Epoxide formation from diallyl sulfone is associated with CYP2E1 inactivation in murine and human lungs.

Abstract

We tested the hypothesis that an epoxide formed from diallyl sulfone (DASO(2)) is responsible for inactivation of CYP2E1 in murine and human lungs. An epoxide (1,2-epoxypropyl-3,3'-sulfonyl-1'-propene [DASO(3)]) was synthesized from DASO(2) and conjugated with glutathione (GSH) to produce the conjugates S-(1R, S-[[1-hydroxymethyl-2,3' -sulfonyl]-1' -propenyl]ethyl)glutathione (diastereomers) and S-(1-[[2R,S-hydroxypropyl]-3, 3'-sulfonyl]-1'-propenyl)glutathione (diastereomers). Analysis of these conjugates by high performance liquid chromatography revealed a major peak eluting at 20.5 min. This peak was detected in incubations of murine and human lung microsomes containing DASO(2) and nicotinamide adenine dinucleotide phosphate (NADPH), and was not detected in incubations performed in the absence of DASO(2) or NADPH. The amounts of epoxide-derived GSH conjugates formed in the incubations were concentration-dependent and achieved saturation at 0.75 mM DASO(2). Formation of the conjugates was also time-dependent and peaked at 2.0 h after DASO(2).
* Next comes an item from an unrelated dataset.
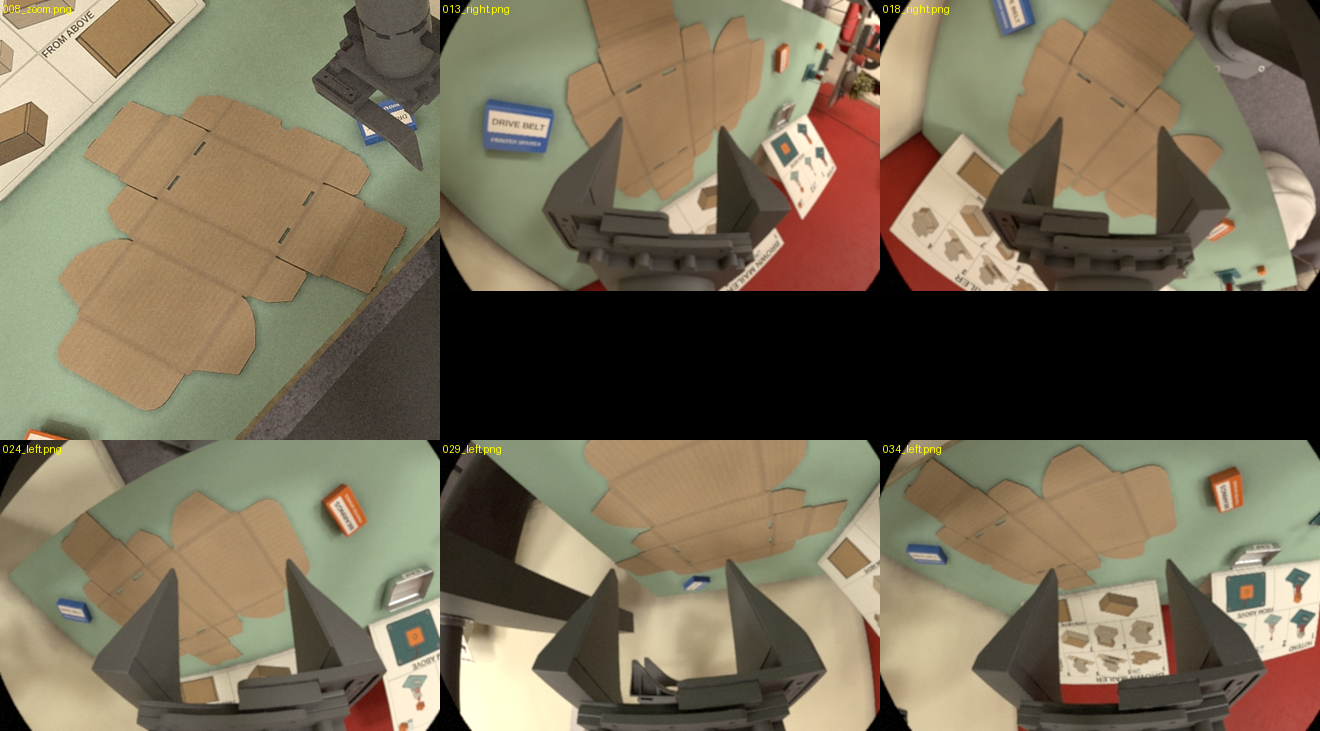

The peak containing the GSH conjugates was also detected in incubations of CYP2E1-expressed lymphoblastoid microsomes, NADPH, and DASO(2). Maximal amounts of DASO(3), as estimated by formation of a 4-(p-nitrobenzyl)pyridine derivatized product, were detected in murine lung microsomes incubated for 35 min with 1 mM DASO(2). The derivatized DASO(3) was not detectable in incubations of human lung microsomes. p-Nitrophenol hydroxylation, a catalytic activity associated with CYP2E1, was reduced in murine and human lung microsomes incubated with DASO(2), with decreases that were concentration-dependent. Dose-dependent decreases in hydroxylase activity were also found in microsomes from mice treated in vivo with DASO(2) (25 to 200 mg/kg). These results supported the premise that an epoxide formed from DASO(2) mediates inactivation of lung CYP2E1. Furthermore, the findings suggested that the mouse model is relevant for studies of DASO(2) in human lung.